On the one hand, why would you rhapsodize about a job where you were on the bottom of the hospital pecking order? An SLP is trained and conditioned to work with and communicate with doctors, nurses, psychologists, educators, parents, rad technologists and the like. You are entrusted to be in most settings, semi-autonomous and self-driven to manage your caseload and advocate for persons served. The orderly was instead, task- and criterion-driven to work down a checklist of responsibilities for a shift. Making beds with sharp hospital corners! Collecting meal trays for dietary staff! Collecting, as an elderly Italian-American man once offered up, the "UREEN" for the lab! Yet, as I learned the job on a urology ward and later in the hospital's ER, then in a university hospital (ENT ward, general surgery clinic) and nursing home in Iowa - there was so much more.
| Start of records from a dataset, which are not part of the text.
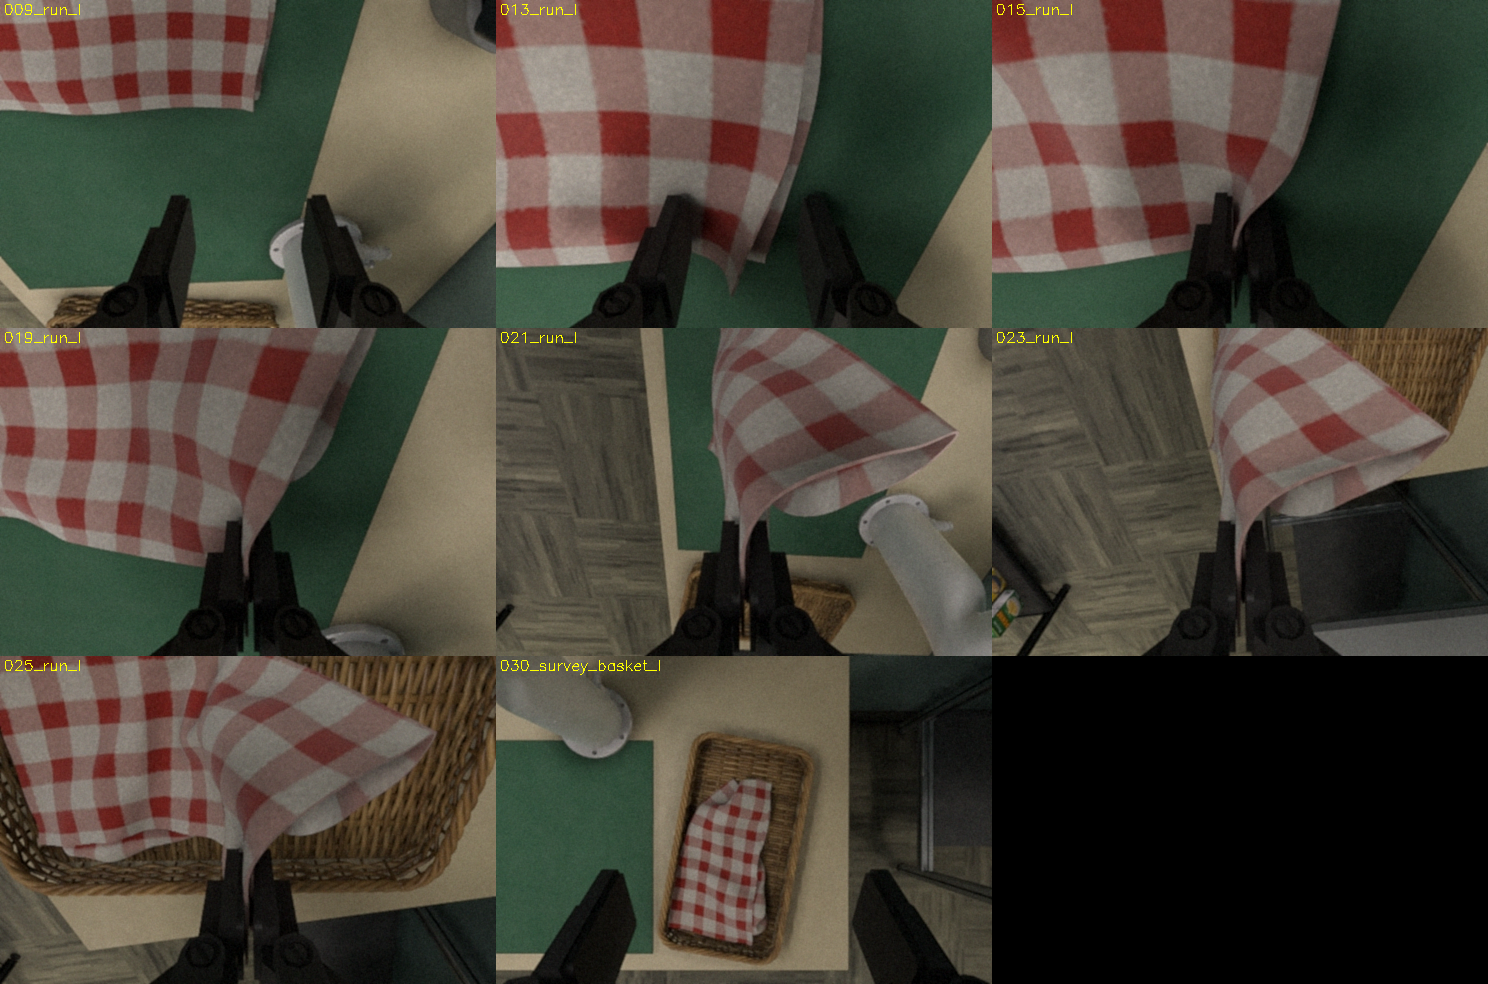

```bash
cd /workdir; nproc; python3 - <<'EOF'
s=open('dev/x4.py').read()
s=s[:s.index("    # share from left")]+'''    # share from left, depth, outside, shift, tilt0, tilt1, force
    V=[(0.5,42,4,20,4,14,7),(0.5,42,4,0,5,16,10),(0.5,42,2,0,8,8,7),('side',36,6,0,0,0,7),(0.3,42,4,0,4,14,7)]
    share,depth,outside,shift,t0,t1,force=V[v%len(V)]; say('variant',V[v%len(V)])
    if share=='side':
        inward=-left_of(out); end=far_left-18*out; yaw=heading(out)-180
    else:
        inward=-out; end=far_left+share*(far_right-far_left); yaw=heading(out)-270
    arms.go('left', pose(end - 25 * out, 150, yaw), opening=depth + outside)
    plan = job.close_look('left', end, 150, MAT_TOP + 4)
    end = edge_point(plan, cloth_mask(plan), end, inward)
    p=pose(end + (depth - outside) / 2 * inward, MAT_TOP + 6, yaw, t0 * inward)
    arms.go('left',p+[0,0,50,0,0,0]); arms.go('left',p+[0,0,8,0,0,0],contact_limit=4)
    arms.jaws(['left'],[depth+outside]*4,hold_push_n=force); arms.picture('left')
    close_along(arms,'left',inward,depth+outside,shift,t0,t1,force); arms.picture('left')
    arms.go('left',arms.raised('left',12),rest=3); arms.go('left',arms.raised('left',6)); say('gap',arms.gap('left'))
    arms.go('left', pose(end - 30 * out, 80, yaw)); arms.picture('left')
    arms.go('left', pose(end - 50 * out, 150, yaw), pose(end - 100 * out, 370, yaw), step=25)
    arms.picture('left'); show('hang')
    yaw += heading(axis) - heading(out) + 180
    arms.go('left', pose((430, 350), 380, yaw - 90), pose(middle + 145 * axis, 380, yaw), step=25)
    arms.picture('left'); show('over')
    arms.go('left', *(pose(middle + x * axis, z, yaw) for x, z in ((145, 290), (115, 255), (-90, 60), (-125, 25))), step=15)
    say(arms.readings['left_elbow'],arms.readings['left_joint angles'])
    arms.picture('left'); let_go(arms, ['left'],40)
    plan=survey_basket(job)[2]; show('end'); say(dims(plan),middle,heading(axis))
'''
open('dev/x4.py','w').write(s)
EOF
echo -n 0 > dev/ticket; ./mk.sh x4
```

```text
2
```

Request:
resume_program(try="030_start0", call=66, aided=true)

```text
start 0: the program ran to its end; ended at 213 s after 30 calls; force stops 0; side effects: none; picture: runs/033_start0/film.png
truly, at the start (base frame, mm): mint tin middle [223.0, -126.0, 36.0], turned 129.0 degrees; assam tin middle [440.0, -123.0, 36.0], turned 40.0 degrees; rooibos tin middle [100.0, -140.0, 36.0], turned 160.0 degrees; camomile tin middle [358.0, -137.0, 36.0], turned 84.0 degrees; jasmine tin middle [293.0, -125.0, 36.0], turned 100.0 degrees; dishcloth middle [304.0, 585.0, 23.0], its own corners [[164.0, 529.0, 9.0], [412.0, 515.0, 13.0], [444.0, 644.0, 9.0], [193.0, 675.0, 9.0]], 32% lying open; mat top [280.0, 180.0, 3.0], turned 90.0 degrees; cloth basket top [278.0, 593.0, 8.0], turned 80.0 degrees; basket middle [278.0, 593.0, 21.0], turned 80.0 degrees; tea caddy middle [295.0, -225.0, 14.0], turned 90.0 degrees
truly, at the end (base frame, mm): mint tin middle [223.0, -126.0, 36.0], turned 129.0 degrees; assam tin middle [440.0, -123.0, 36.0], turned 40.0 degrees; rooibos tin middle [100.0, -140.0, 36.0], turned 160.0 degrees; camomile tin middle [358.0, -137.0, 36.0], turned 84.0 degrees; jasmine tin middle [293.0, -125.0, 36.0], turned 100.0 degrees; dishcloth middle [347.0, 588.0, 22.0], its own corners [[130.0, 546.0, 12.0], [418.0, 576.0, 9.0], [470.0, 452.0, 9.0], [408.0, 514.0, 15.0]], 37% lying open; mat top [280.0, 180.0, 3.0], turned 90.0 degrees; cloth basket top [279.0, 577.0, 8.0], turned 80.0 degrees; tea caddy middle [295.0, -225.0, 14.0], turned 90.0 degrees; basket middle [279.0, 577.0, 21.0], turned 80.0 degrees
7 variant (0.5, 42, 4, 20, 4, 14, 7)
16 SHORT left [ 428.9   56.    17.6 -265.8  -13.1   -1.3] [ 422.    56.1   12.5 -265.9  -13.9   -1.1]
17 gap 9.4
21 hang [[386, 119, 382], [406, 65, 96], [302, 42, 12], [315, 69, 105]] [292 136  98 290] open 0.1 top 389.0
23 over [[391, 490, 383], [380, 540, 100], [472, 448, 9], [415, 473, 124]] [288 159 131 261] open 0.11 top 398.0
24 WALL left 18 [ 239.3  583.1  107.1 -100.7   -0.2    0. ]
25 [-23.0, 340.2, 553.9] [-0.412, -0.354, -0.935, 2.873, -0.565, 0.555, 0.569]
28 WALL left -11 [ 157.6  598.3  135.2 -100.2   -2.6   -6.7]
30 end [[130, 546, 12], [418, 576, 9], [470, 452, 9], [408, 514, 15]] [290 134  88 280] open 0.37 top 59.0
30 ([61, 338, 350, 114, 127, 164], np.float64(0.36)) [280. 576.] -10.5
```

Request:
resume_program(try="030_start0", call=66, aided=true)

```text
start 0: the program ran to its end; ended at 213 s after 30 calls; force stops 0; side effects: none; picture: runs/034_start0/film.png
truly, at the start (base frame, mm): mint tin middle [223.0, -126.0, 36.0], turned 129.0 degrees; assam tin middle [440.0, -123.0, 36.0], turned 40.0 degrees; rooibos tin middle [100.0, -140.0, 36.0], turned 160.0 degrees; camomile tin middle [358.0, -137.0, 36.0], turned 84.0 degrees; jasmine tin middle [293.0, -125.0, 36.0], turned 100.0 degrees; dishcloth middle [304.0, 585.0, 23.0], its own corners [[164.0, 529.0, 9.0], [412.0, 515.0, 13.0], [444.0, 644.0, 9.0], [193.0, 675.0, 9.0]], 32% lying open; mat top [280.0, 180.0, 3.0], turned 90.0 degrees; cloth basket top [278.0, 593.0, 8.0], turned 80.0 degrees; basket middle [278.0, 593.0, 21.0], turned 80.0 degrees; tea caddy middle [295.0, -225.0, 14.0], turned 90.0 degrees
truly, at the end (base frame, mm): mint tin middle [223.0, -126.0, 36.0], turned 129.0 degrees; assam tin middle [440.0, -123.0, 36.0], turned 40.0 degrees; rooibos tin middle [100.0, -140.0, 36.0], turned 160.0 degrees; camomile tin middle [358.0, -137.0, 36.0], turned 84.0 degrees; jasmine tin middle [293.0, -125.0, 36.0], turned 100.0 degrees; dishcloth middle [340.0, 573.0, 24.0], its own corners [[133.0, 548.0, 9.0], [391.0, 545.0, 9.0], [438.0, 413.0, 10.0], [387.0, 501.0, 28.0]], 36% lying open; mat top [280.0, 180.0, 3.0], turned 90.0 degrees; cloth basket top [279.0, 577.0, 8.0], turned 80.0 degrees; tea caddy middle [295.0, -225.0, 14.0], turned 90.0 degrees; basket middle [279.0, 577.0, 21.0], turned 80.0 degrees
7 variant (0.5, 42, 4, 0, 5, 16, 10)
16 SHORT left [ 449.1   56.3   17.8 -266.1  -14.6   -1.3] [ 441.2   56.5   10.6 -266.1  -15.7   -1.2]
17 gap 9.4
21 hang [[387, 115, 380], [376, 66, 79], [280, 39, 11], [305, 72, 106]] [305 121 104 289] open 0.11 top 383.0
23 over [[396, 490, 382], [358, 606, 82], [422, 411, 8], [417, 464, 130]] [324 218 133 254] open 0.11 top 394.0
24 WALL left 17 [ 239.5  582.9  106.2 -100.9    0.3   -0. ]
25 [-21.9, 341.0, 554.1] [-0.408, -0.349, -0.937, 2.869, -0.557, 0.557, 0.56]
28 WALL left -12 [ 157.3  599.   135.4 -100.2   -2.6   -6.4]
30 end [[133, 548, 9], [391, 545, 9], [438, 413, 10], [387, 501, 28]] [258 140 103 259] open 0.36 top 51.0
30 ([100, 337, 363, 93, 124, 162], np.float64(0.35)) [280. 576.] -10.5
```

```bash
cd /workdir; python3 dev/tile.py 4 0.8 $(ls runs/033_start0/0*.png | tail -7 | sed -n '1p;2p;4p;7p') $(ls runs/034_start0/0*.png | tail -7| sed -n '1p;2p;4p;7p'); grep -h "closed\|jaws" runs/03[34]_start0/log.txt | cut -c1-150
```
With more and more work experience, I made the transition from completing non-medical to routine medical tasks. With knowledge I had accumulated about the medical conditions of persons served, I got the chance to assist nurses and doctors in frequent procedures. Catheter placements! Staple removal!! Nasogastric tube feeding!!! I learned to be vigilant for persons' needs - whether physical or emotional. I was pulled out of my shy dweeb shell, when forced to check in frequently with those persons assigned to me: as a result, I grew to know each person very well. I got to know the units on which these persons were housed very well, too. As a speech -language pathologist that will engage with these facilities, whether they are medical or long-term care, I respect the direct care staff and seek their advice for best care of the person served.
And so, WHY do I feel privileged to have been a CNA? The skill set that grew out of those work experiences includes:
* physical effort in patient care, higher than that of most SLP's: hard physical work feels good!
* work processes of high frequency, that extend across diagnostic categories to meet criteria of a treatment plan: you can have a lot of pride in work that is repetitive and of low complexity.
* interpersonal communication experiences across ages, both genders and all socioeconomic tiers: when people are ill or convalescing, having someone to listen to them can spur healing.
* being THE direct care staff who knows the person served very well, and serves as an advocate for them with the healthcare system: frequent attention to the person served only strengthens the therapeutic alliance.